Decline in pulmonary function is affected by many factors, such as age, smoking habit, space air pollution, exposed to dust or chemicals and ambient air pollution. A similar study was conducted in India on 130 people working in tannery and 130 people working in the office. Spirometry test results showed that forced expiratory flow rate (FEF 25-75%) in the tannery workers decreased as many as 56 people (43%). A total of 22 people (17%) of the 130 workers in the tannery industry experienced restrictive pulmonary dysfunction and 14 people (11%) experienced mixed pulmonary dysfunction, restriction and obstruction (Chandrasekaran et al., 2014).

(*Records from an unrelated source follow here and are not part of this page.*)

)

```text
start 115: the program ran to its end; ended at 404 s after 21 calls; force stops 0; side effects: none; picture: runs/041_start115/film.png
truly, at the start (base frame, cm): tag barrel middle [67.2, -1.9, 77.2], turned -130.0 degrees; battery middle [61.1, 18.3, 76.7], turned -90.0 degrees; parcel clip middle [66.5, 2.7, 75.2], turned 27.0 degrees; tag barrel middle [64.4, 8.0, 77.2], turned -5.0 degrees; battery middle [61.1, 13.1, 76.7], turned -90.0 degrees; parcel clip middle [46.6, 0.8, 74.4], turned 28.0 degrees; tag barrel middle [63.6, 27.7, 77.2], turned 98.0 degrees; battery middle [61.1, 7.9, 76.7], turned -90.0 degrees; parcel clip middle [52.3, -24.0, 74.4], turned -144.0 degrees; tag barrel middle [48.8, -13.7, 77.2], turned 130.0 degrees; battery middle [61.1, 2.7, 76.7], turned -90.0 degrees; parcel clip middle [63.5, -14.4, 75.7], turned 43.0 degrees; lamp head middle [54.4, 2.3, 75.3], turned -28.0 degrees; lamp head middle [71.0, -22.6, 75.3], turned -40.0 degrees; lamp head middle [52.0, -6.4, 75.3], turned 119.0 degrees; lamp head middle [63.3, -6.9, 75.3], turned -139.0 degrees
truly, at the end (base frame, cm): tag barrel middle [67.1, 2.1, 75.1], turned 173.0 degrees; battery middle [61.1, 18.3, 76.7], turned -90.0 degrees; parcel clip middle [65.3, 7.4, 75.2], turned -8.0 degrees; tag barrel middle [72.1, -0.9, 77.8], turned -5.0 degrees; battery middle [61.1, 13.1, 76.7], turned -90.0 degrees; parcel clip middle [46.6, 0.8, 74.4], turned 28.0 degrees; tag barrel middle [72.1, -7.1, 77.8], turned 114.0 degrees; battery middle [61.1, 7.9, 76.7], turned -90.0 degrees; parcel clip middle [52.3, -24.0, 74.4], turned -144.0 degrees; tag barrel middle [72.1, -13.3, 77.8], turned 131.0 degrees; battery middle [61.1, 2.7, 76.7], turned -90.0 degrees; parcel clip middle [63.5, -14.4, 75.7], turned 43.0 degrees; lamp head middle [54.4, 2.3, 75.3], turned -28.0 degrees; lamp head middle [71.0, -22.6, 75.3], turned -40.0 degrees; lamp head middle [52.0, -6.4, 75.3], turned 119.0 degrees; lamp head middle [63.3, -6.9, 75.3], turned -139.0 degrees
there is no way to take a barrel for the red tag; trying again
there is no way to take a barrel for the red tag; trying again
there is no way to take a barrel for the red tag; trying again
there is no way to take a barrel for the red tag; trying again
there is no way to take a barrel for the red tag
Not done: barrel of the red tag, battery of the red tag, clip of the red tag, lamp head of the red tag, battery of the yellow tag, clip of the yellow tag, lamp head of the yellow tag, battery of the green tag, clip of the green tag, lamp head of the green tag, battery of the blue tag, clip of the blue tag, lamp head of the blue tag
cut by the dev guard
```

The similar results were also found in other studies, finding that 16.7% of tannery workers exposed by chromium experienced respiratory problems (Rastogi et al., 2008).
CONCLUSION
This study shows the chromium exposure potential in tannery occupational environment based on the levels of chromium detected. The levels of chromium are detected in all sampling points, but still below the safe limit. Urinary chromium levels in workers are detected to have high levels and it is known as many as 25% of workers exceed the value of Biological Exposure Indices (BEI), chromium urine is higher than 25 μg L–1. There is no statistically significant correlation between urinary chromium levels and MDA in the blood. This may be caused by the presence of other influencing risk factors such as nutrients, lifestyle and individuals vulnerability who are not examined in this study. There is incidence of pulmonary dysfunction on some workers, but it does not show any significant correlation with the levels of chromium in the occupational ambient air. Workers are expected to implement a working system in accordance with the rules of Occupational Health and Safety (OHS) and the use of personal protective equipment, especially masks to minimize the risk due to chromium exposure in the workplace.
ACKNOWLEDGMENT
The author gratefully acknowledge the Universitas of Indonesia for providing financial support for this study through Universitas Indonesia’s Post Graduate Grant Research (Hibah Riset Pasca Sarjana), 2015 No. 1705/UN2.R12/HKP.05.00/2015.